Вечером приехал новый доктор. А после его ухода папа пригласил и прежнего доктора. Разногласий между ними не было: оба врача рекомендовали полный покой. Папа уложил маму в моей комнате, принес ей стакан теплого молока с медом, уговорил сделать хотя бы два-три глотка, запить таблетку нового снотворного, спросил, оставить ли ей немного света. Спустя четверть часа он отправил меня посмотреть, как там мама, я заглянул в щелку двери и увидел, что она спит. Мама спала до утра, проснулась очень рано, встала и занялась завтраком. Снова приготовила нам яичницу-глазунью, пока я накрывал на стол, а папа нарезал овощи. Когда мы собрались уходить, мама вдруг сказала, что хочет пройтись со мной в сторону школы, навестить Лиленьку, которая живет там неподалеку.

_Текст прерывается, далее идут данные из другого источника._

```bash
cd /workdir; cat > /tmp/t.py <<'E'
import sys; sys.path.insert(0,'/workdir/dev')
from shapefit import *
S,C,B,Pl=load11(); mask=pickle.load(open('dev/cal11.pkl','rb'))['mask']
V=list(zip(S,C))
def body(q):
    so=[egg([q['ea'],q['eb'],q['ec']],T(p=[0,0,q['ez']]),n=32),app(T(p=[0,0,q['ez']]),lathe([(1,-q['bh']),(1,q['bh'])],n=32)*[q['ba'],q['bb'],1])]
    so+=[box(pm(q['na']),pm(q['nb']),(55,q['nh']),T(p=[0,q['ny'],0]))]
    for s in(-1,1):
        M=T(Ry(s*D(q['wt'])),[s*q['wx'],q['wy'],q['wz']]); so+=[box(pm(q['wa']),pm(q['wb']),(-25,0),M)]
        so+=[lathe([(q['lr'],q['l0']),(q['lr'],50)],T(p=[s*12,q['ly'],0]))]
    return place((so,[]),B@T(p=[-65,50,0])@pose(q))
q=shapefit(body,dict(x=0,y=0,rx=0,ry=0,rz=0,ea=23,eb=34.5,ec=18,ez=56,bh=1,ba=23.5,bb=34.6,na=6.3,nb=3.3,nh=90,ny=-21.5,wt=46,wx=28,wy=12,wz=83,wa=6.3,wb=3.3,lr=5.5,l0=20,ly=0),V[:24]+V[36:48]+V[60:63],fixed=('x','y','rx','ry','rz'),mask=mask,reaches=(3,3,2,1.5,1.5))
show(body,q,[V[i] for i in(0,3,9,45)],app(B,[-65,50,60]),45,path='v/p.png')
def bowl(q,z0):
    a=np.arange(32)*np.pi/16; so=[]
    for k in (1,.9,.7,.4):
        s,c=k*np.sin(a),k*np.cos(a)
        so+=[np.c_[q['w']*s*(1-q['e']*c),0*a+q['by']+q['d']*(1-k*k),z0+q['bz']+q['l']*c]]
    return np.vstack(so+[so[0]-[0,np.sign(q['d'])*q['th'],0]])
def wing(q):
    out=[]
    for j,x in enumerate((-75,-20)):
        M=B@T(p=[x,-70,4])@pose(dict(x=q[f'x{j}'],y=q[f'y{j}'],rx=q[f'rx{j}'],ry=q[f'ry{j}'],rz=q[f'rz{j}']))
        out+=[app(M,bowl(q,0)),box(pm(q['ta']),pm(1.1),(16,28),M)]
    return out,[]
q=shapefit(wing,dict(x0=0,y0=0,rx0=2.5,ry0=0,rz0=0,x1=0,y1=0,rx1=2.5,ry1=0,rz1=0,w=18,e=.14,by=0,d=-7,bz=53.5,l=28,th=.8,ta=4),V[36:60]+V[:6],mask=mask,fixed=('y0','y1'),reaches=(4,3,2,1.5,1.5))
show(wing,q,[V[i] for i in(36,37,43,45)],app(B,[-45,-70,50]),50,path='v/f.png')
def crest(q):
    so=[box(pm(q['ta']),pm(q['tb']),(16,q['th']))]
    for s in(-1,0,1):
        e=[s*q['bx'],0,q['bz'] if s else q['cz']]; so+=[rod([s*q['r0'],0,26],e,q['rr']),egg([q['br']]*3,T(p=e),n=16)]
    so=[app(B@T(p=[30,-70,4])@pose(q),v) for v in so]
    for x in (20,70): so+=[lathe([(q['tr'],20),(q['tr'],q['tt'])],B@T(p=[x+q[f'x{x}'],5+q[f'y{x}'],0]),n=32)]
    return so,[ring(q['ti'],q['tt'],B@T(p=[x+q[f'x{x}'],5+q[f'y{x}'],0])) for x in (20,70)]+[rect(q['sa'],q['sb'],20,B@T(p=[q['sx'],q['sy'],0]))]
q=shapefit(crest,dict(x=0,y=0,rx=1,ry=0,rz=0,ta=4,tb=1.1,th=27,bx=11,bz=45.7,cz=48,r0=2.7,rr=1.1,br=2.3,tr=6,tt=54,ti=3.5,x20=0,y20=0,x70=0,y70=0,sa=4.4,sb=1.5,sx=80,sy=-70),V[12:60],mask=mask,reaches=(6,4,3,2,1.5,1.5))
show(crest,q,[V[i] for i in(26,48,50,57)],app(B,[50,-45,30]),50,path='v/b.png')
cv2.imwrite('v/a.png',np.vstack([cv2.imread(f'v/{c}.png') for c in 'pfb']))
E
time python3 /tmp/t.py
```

Потом мы узнали, что Лиленьку мама не застала и отправилась к другой своей подруге, Фане Вайсман, которая тоже училась в ровненской гимназии “Тарбут”. От Фани Вайсман мама ушла незадолго до полудня. Она направилась на Центральную автобусную станцию на улице Яффо, села на тель-авивский автобус, намереваясь навестить своих сестер, а возможно, собираясь пересесть в Тель-Авиве на автобус, идущий в Хайфу, а оттуда поехать в пригород Хайфы – Кирьят Моцкин, в лачугу своих родителей. Но когда мама прибыла на автобусную станцию в Тель-Авиве, она, видимо, передумала, выпила чашку черного кофе в одном из кафе и к вечеру вернулась в Иерусалим.
Дома она пожаловалась на сильную усталость. Выпила две таблетки нового снотворного. А может, и прежнего. Но в эту ночь ей не удалось уснуть, снова на нее напала мигрень. Ночь она провела, сидя в кресле у окна. В два часа ночи мама решила заняться глажкой, зажгла свет в моей, ставшей теперь ее, комнате, разложила гладильную доску, приготовила бутылку с водой, чтобы брызгать на одежду, и гладила несколько часов, пока не занялся рассвет. Когда вся одежда была выглажена, она достала из шкафа постельное белье и перегладила его заново. Когда закончилось и белье, она стала гладить покрывало с моей кровати, но то ли от усталости, то ли от рассеянности она чуть прижгла ткань, и папа проснулся от запаха горелого. Он разбудил и меня, и мы в изумлении уставились на горы переглаженных вещей: каждый носок, каждый носовой платочек, каждая столовая салфетка были тщательно выглажены. Подпаленное покрывало папа сунул под струю воды в ванной, маму мы с ним вдвоем усадили на стул, опустились перед ней на колени, сняли с нее обувь, одну туфлю – папа, а другую – я. Потом папа попросил меня оказать ему любезность и на несколько минут покинуть комнату, поплотнее закрыв за собой дверь. Я дверь закрыл, но прильнул к ней ухом, потому что беспокоился о маме. Около получаса они говорили друг с другом по-русски. Затем папа открыл дверь и попросил, чтобы я побыл с мамой, а сам ушел в аптеку, где купил какое-то лекарство и позвонил в кабинет дяди Цви, работавшего в больнице Цахалон в Яффо, а также дяде Буме – в больничную кассу Заменгоф в Тель-Авиве. После чего вернулся домой и договорился с мамой, что ей стоит нынче же утром поехать в Тель-Авив, к сестрам, чтобы отдохнуть и сменить обстановку. Она может пробыть там, если захочет, до воскресенья и даже до утра понедельника, но в понедельник ей следует вернуться, потому что Лилия сумела устроить маму на прием к врачу после обеда – в больницу “Хадасса”. Если бы не связи тети Лиленьки, то нам пришлось бы ждать очереди не меньше нескольких месяцев.